LIPUTAN9.ID – Seorang sufi besar dari Mesir bernama Abu Hafash Syarfuddin Umar bin Ali atau dikenal dengan nama Ibnu al-Faridh. Ia lahir di Kairo, Mesir, pada tanggal 22 Maret 1181. Ia juga banyak mengarang syair tentang kerinduan ilahiah, sehingga salah satu gelarnya adalah “Sultanul Asyiqin” (Raja Para Pecinta). Ibn al-Farid meninggal di Kairo pada tahun 632 H./1234 M.

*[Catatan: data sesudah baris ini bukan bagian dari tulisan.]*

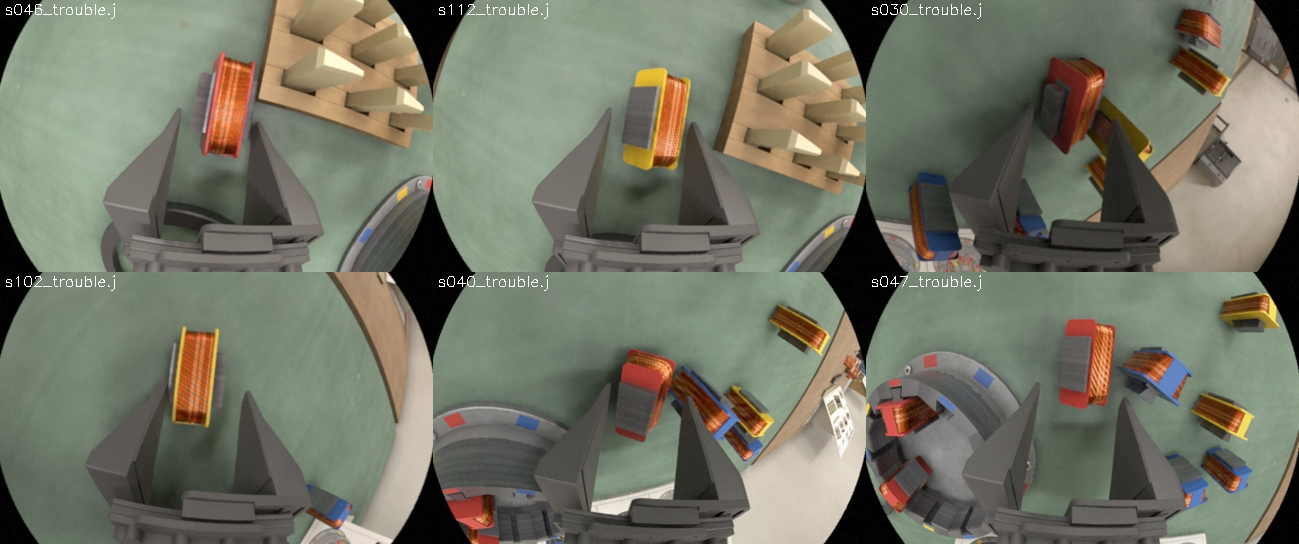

Sebelum banyak menulis puisi tentang cinta-cinta ilahiah, Ibnu Al-Faridh lebih dahulu menghabiskan hidupnya dengan uzlah. Ia menjauhi manusia dan hidup di bukit-bukit selama 15 tahun. Salah satu syair Ibnu Arabi tentang cinta ilahiah sebagai berikut:
”… aku khalwat bersama Sang Kekasih, dan di antara kita ada rahasia yang lebih lembut dari semilir angin. Dia membolehkanku untuk melihat, lalu kurenungkan, maka jadilah aku orang yang diterima sekaligus ditolak. Aku tergoncang di antara keindahan dan keagungan-Nya. Hanya perbuatanku yang mampu menjelaskannya..” (Ali Abdul Fattah, Diwan Ibnu Al-Faridh: Sultanul ‘Asyiqin, Wikalah al-Shahafah al-Arabiah Mesir, 2013: 9).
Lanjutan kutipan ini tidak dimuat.